Sulman also said this increased activity in the rhizosphere can change carbon into forms that are more easily trapped in soil, allowing them to remain in the soil for longer periods of time.

The research team conducted global surveys, which found that the increased root activity has depleted the carbon stock in soils, counteracting what was seen as an increase due to increased plant growth, according to IU.

Simultaneously, the removal of carbon dioxide from the atmosphere that was observed as a result of increased plant growth may be partially offset by the increase in soil activity, particularly the rapid decomposition .

This effect was primarily found in temperate North America, Western Europe, Southeast Asia and Southern Africa.

Boreal North America, Siberia and tropical South America saw the largest gains in carbon content in the soil.

All of these factors are dependent upon the type of vegetation present, the climate and the makeup of the soil.

Simulations were projected for 30 years, according to the University.

In cold temperatures, particularly high altitude areas, decomposition is limited. In these areas, it was found that activity in the rhizosphere stimulated the trapping of carbon in soil.

In regions such as tropical South America, the high clay content in the soil locked carbon particles onto minerals, thus keeping them from decomposing.

However, in these same areas, rapid decomposition caused by warm temperatures and high levels of moisture slowed the accumulation of decomposable organic matter.

Before this research, the modeling tool was unable to account for the microbial activity resulting from increased plant growth.

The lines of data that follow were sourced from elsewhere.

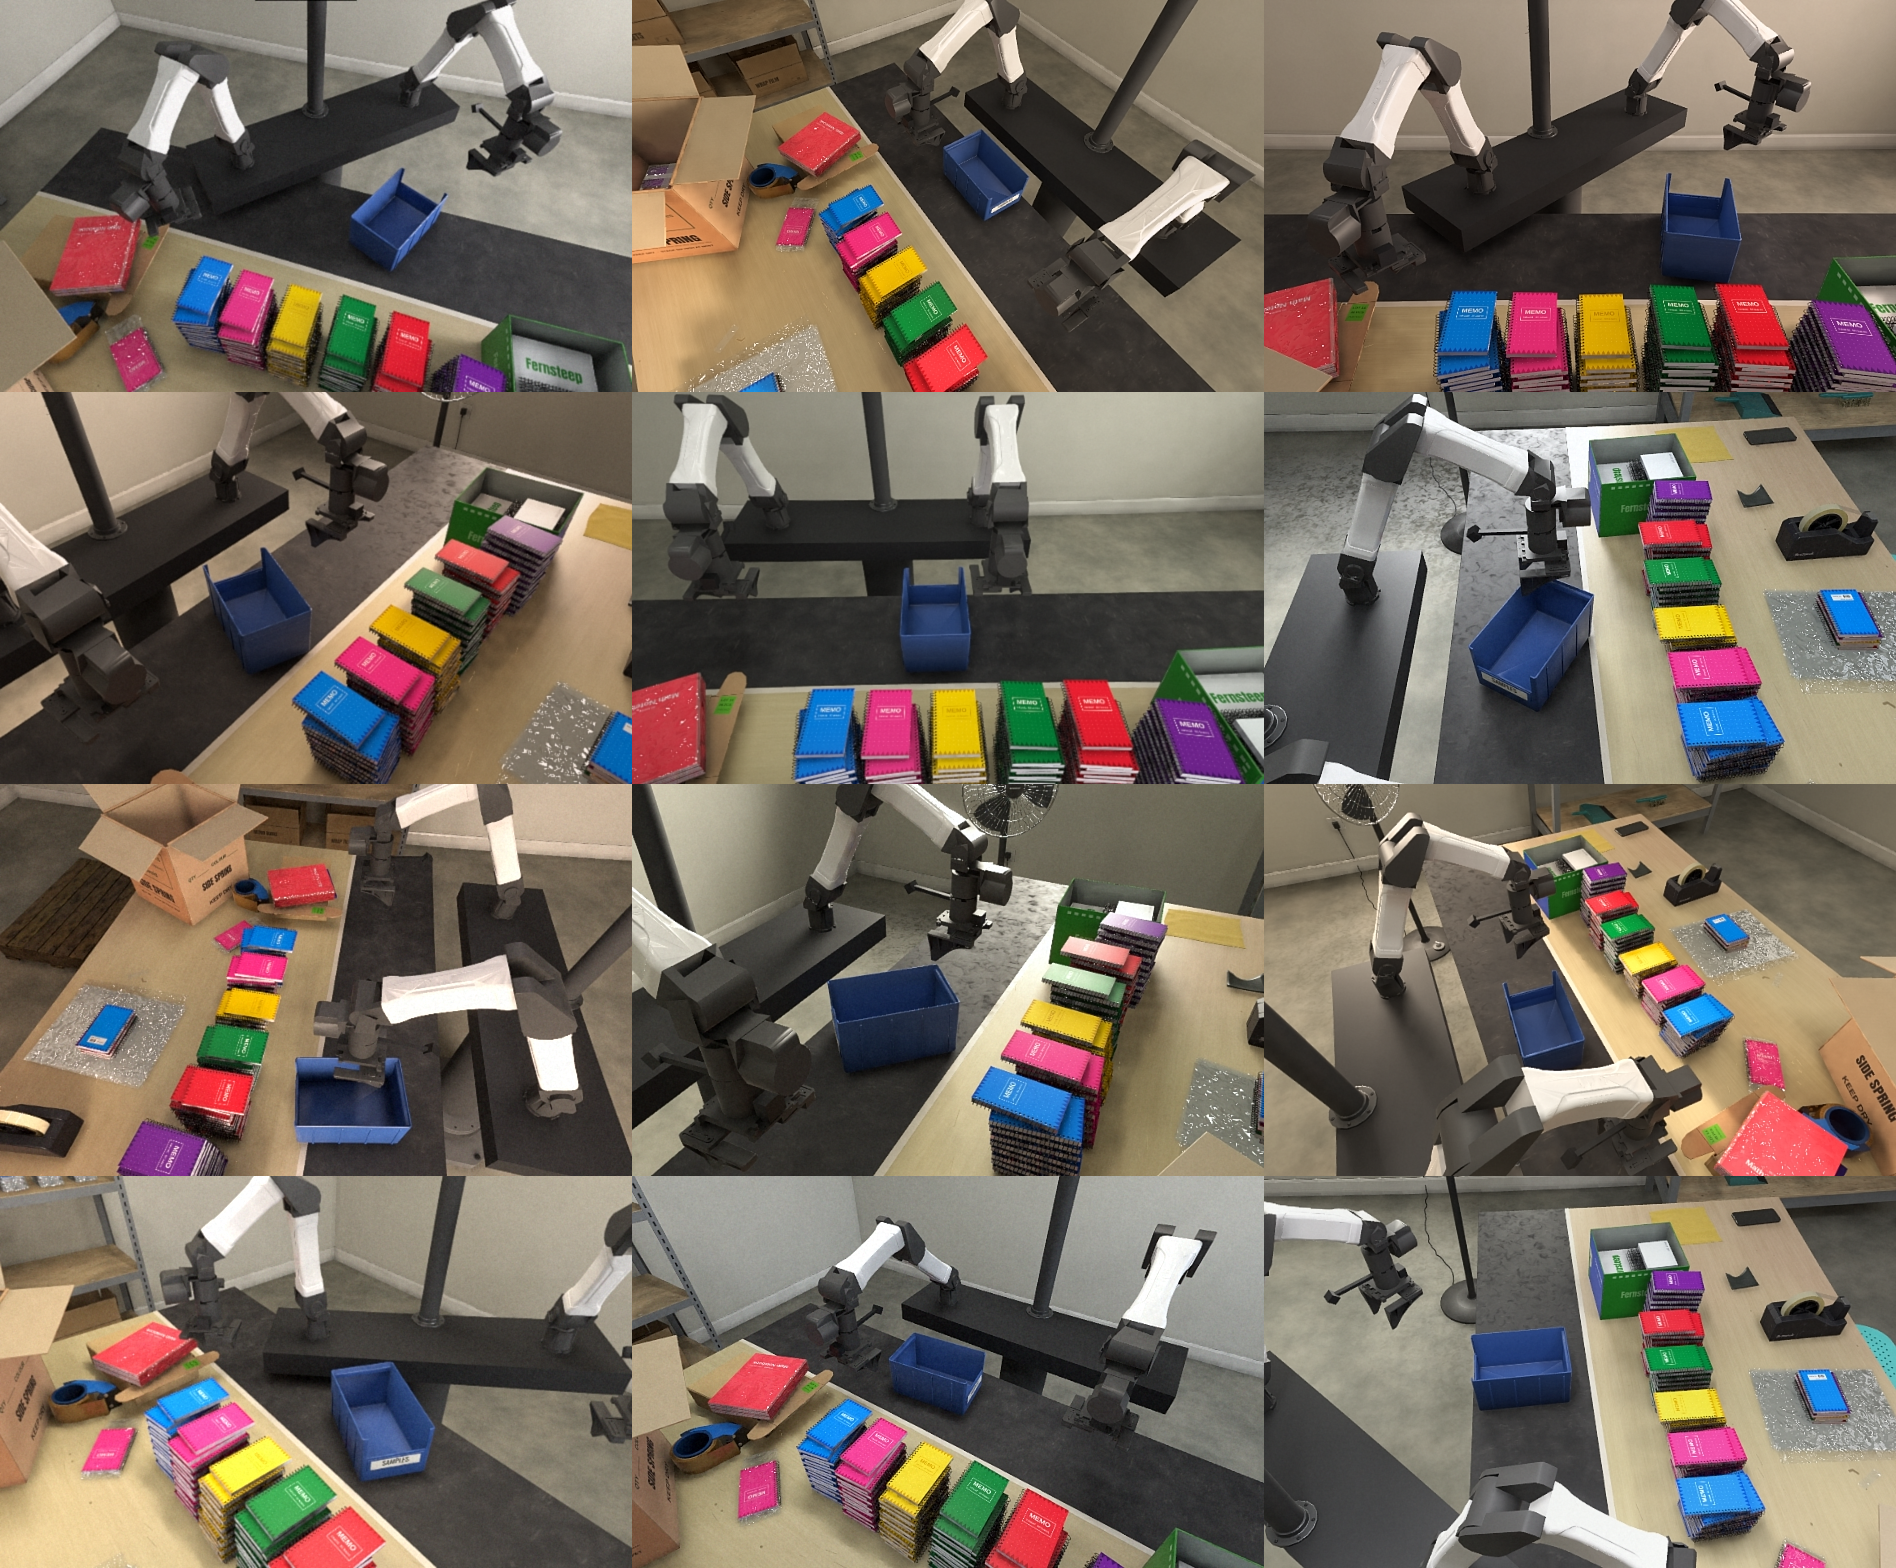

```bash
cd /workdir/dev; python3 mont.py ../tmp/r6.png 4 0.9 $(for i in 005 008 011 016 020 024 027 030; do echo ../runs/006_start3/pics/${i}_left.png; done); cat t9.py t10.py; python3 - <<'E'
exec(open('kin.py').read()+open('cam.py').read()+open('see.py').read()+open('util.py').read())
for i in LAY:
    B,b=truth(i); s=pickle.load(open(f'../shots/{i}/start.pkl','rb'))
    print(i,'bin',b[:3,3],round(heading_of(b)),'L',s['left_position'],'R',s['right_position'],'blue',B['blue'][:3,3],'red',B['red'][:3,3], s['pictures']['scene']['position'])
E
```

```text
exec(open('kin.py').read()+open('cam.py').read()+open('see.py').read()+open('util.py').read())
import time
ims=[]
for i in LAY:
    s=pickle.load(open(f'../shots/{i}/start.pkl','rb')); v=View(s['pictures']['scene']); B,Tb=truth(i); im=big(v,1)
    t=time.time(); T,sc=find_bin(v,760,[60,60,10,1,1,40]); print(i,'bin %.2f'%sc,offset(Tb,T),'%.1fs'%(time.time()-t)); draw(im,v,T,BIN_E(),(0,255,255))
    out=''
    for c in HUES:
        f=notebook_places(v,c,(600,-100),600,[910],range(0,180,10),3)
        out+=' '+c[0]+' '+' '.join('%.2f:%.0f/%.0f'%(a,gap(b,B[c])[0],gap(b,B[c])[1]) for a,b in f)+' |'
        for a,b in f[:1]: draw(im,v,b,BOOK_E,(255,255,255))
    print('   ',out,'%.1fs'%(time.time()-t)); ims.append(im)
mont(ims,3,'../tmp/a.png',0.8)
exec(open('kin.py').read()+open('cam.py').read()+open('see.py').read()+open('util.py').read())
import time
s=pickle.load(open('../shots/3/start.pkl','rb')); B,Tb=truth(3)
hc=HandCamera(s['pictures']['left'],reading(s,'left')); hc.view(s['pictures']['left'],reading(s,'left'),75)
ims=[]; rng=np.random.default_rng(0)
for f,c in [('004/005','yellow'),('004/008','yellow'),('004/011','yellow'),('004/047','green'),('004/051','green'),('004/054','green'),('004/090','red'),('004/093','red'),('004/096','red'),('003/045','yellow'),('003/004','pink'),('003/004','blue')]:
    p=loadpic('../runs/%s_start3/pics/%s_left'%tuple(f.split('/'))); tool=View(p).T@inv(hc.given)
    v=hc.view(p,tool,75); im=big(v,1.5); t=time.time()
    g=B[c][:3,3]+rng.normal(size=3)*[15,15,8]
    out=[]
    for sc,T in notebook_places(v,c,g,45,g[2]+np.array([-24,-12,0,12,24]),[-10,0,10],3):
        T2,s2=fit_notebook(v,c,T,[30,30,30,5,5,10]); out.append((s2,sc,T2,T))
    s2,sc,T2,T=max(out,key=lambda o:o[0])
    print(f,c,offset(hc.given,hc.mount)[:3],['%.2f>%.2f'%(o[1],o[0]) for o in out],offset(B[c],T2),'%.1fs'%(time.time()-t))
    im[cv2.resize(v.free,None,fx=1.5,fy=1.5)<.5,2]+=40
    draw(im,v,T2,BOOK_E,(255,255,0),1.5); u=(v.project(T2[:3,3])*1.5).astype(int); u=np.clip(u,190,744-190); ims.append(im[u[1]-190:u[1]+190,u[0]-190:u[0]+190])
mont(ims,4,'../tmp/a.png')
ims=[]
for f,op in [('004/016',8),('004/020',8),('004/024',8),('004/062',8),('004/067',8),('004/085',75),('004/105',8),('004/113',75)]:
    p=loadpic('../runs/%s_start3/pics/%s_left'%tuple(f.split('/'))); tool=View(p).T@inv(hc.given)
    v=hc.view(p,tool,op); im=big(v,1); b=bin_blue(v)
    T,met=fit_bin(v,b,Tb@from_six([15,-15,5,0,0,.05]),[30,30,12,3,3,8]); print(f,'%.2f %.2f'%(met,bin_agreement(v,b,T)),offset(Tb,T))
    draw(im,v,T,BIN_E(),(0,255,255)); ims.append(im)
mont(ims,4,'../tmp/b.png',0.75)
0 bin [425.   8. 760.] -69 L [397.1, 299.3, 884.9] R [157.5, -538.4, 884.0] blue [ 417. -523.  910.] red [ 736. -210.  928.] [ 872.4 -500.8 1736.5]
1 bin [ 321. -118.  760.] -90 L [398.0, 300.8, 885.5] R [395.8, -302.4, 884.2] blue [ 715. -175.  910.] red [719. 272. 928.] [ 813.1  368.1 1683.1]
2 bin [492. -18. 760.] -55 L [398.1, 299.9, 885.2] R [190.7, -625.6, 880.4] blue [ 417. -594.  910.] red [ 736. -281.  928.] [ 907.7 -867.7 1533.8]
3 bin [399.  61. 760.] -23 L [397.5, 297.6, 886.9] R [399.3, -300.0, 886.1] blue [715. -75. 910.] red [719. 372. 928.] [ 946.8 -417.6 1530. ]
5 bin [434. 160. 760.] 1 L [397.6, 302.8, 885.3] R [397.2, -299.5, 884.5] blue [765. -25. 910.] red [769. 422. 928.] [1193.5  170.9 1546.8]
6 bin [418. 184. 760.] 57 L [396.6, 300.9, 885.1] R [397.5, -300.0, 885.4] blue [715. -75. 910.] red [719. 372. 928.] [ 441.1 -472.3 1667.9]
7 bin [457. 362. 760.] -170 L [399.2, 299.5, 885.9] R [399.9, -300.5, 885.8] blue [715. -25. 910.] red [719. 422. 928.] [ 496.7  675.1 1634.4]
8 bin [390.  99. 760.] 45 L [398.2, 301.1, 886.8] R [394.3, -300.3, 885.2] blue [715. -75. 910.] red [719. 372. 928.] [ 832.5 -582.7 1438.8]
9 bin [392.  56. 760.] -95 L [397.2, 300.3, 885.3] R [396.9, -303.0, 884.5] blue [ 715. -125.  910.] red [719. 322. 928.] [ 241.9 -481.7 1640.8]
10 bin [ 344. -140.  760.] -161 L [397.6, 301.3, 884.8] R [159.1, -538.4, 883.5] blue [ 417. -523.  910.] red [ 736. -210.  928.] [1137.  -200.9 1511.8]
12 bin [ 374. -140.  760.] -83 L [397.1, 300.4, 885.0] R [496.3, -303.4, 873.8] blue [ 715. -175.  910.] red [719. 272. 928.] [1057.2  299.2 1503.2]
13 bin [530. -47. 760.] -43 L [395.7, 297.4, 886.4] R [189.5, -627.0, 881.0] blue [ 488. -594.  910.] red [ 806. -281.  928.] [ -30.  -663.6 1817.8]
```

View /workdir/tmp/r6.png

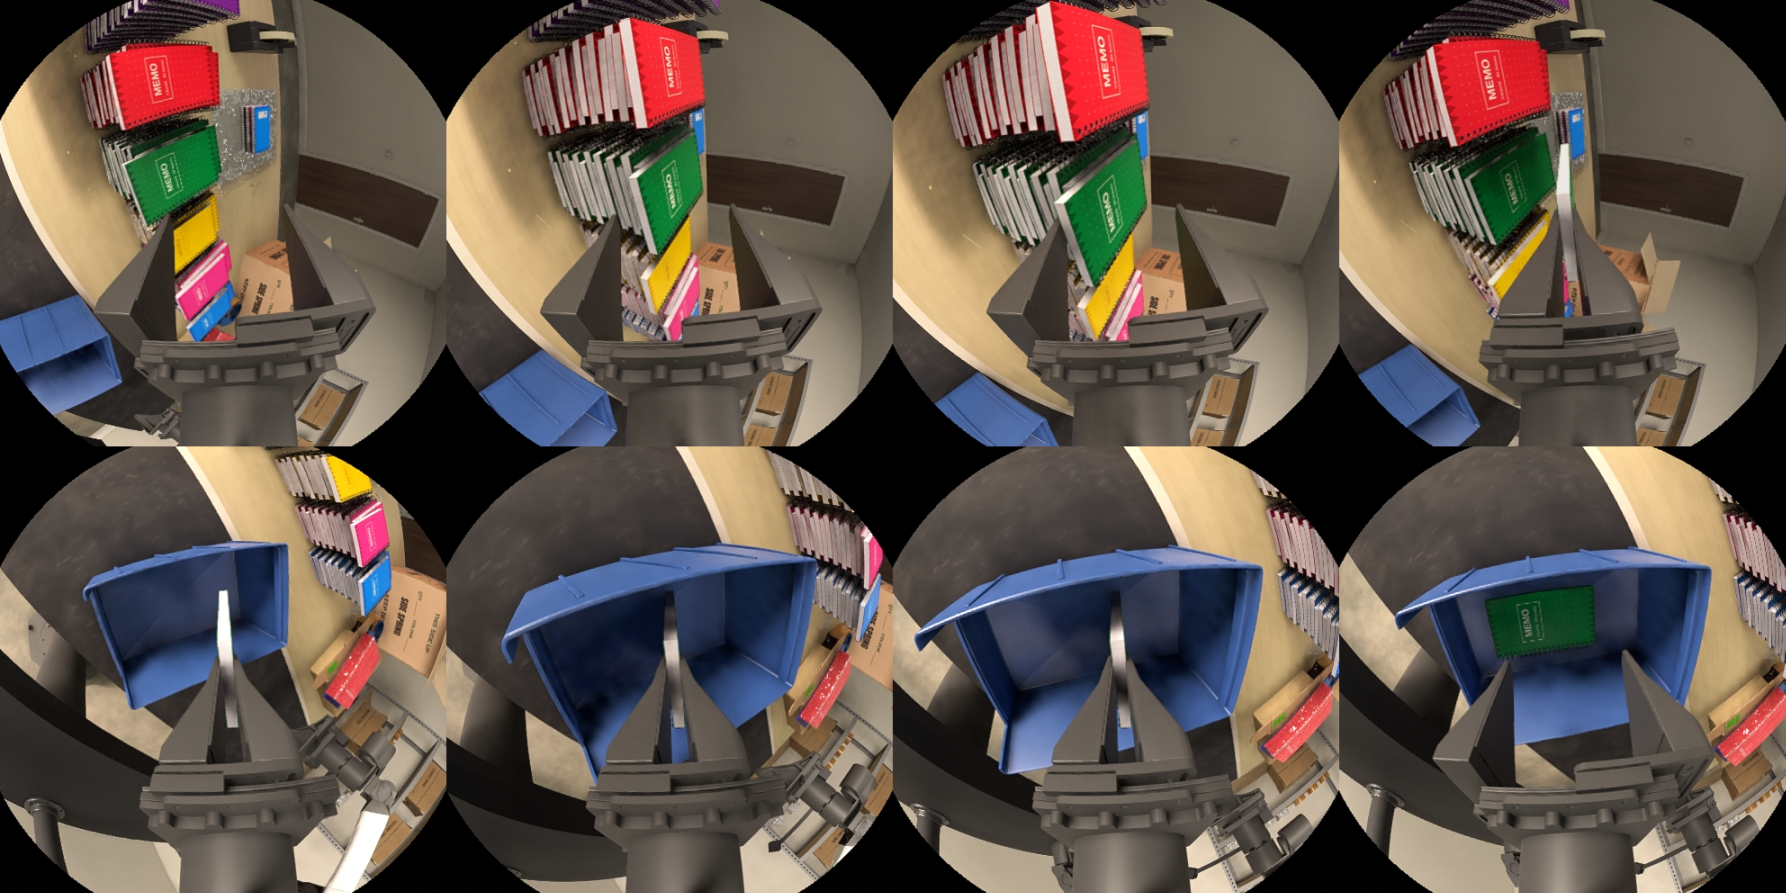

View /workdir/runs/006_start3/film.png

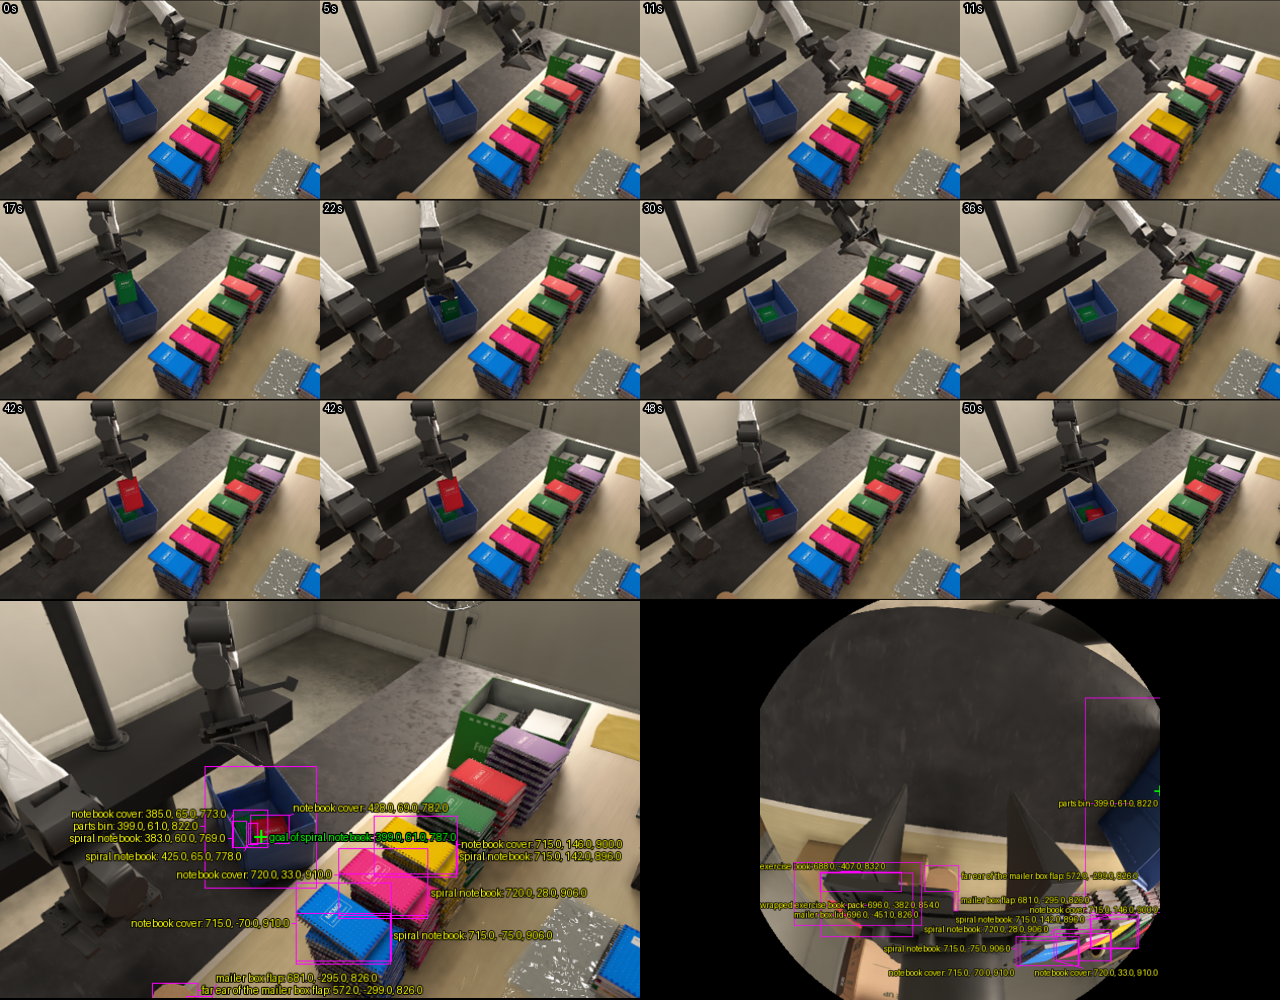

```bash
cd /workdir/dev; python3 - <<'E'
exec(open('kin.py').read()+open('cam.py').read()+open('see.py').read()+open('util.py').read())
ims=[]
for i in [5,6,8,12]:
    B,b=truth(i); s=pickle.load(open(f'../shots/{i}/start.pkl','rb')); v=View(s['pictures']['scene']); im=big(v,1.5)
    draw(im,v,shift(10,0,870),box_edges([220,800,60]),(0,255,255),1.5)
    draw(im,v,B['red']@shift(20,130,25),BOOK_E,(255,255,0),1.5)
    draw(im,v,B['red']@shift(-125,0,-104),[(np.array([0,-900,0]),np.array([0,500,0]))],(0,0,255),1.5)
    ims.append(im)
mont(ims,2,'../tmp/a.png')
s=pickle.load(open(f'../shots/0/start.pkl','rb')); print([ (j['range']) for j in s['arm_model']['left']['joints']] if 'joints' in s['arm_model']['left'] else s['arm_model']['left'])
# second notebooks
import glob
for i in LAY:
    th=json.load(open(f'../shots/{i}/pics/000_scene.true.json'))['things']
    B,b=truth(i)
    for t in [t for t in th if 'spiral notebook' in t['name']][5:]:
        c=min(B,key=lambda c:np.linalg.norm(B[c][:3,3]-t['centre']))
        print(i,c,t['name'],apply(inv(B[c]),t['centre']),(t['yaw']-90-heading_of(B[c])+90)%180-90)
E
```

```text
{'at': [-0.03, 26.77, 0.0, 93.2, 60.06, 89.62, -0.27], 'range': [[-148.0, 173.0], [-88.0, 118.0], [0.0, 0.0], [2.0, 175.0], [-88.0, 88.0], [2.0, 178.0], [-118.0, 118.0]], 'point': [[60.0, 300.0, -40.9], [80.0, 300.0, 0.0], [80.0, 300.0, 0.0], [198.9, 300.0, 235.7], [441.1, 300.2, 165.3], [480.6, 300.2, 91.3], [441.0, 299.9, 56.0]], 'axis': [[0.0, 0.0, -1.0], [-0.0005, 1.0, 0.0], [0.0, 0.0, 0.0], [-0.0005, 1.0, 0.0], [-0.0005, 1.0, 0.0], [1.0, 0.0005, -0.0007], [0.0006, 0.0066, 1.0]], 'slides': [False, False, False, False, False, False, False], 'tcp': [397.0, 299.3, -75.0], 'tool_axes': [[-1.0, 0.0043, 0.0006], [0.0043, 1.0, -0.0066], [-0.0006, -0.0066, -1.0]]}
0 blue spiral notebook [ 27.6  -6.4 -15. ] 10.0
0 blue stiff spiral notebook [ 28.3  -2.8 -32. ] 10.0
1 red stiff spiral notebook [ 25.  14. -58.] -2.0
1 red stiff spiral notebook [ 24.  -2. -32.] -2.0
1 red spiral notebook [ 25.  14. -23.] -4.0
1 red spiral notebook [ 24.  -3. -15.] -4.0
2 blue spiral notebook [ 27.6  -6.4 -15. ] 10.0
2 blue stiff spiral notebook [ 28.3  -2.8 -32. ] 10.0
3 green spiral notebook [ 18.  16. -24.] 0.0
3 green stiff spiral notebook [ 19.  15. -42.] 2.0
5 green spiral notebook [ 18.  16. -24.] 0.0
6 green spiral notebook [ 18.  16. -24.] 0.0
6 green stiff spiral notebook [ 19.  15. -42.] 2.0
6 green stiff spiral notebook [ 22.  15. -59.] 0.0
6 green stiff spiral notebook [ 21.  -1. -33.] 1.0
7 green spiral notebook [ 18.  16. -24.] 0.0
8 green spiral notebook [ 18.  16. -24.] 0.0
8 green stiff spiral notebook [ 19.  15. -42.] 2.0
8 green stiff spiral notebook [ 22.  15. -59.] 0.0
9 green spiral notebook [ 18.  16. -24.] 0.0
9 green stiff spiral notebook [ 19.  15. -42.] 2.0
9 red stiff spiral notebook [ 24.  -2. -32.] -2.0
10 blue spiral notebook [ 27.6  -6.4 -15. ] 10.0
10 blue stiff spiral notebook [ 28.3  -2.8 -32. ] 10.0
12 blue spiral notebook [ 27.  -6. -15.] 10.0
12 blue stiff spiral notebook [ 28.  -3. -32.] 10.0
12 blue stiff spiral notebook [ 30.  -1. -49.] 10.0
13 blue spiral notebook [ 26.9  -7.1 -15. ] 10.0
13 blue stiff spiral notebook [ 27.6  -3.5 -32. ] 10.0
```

The new modeling system, called Carbon, Organisms, Rhizosphere and Protection in the Soil Environment, or CORPSE, will allow researchers to more accurately predict the global carbon cycle.

“This model will allow critical plant-soil interaction processes to be included in future climate assessments,” Phillips said in the release. “To not consider how microbes influence soil carbon in offsetting ways, promoting losses through enhanced decomposition but gains by protecting soil carbon, would lead to overestimates or underestimates of the role soils play in influencing global climate.”

The model is already being used in the next generation of the global land model, which the National Oceanographic and Atmospheric Administration’s Geophysical Fluid Dynamics Laboratory uses for climate simulations.

The research was funded by the U.S. Department of Commerce, the U.S. Department of Agriculture’s SFRI Program, BP and Princeton University, according to the release.

The Gaea supercomputer of the National Climate-Computing Research Center at Oak Ridge National Laboratory was used for the global simulations with the support of NOAA’s Geophysical Fluid Dynamics Laboratory.

Team members apart from Phillips and Sulman included Christopher Oishi of the U.S. Forest Service and Elena Shevliakova and Stephen W. Pacala of Princeton University.

“These experiments will enable us to further test and refine the underlying processes in the CORPSE model and should lead to improved predictions of the role of plant-soil interactions in global climate change,” Sulman said.